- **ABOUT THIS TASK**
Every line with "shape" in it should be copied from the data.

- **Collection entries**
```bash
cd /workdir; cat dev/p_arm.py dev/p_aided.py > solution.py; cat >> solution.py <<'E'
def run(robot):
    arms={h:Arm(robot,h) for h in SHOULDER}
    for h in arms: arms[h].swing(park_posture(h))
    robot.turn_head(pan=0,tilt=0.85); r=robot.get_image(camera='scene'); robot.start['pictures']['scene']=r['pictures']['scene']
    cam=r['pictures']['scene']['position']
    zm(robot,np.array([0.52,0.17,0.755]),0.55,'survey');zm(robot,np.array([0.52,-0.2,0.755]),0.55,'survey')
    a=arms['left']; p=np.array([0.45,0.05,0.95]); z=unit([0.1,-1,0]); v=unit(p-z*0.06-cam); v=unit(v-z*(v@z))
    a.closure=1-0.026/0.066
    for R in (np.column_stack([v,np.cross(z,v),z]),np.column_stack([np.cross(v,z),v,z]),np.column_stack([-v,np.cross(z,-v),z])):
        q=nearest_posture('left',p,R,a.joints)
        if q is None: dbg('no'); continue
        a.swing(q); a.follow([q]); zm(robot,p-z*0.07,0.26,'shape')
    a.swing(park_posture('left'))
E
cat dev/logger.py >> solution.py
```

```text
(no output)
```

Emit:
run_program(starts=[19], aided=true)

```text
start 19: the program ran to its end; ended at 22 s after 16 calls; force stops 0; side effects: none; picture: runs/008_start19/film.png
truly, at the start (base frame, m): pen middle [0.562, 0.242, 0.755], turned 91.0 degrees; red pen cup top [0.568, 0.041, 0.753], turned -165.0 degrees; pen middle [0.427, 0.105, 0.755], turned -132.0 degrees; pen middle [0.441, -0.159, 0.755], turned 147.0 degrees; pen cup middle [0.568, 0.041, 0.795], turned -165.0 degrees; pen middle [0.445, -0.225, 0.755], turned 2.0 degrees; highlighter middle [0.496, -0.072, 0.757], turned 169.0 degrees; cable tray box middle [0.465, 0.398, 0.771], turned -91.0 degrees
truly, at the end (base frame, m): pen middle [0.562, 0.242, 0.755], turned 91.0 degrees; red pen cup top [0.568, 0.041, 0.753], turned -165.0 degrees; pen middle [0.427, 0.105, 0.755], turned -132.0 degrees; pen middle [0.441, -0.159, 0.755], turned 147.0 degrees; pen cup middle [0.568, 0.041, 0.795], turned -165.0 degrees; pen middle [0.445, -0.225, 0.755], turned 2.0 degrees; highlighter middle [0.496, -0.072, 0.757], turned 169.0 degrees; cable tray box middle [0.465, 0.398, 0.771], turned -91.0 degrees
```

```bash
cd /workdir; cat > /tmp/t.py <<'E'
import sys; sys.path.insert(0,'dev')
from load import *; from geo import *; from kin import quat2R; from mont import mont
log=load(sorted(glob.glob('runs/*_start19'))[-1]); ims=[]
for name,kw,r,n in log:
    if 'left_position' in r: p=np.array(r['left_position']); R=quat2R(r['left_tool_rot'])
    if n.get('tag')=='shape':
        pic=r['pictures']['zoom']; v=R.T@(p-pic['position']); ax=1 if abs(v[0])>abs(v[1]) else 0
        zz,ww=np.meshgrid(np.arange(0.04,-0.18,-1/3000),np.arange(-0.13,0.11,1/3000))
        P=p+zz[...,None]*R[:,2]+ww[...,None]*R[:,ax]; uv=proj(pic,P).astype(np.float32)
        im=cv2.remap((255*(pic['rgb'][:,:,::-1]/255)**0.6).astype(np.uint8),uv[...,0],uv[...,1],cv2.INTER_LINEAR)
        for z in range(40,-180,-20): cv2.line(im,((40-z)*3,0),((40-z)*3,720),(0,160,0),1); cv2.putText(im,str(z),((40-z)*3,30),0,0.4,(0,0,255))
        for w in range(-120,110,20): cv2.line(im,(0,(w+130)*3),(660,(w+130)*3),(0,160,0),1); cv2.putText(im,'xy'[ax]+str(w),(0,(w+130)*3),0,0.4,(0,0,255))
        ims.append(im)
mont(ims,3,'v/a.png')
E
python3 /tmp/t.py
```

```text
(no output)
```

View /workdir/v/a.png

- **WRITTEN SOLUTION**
        a.swing(q); a.follow([q]); zm(robot,p-z*0.07,0.26,'shape')
    if n.get('tag')=='shape':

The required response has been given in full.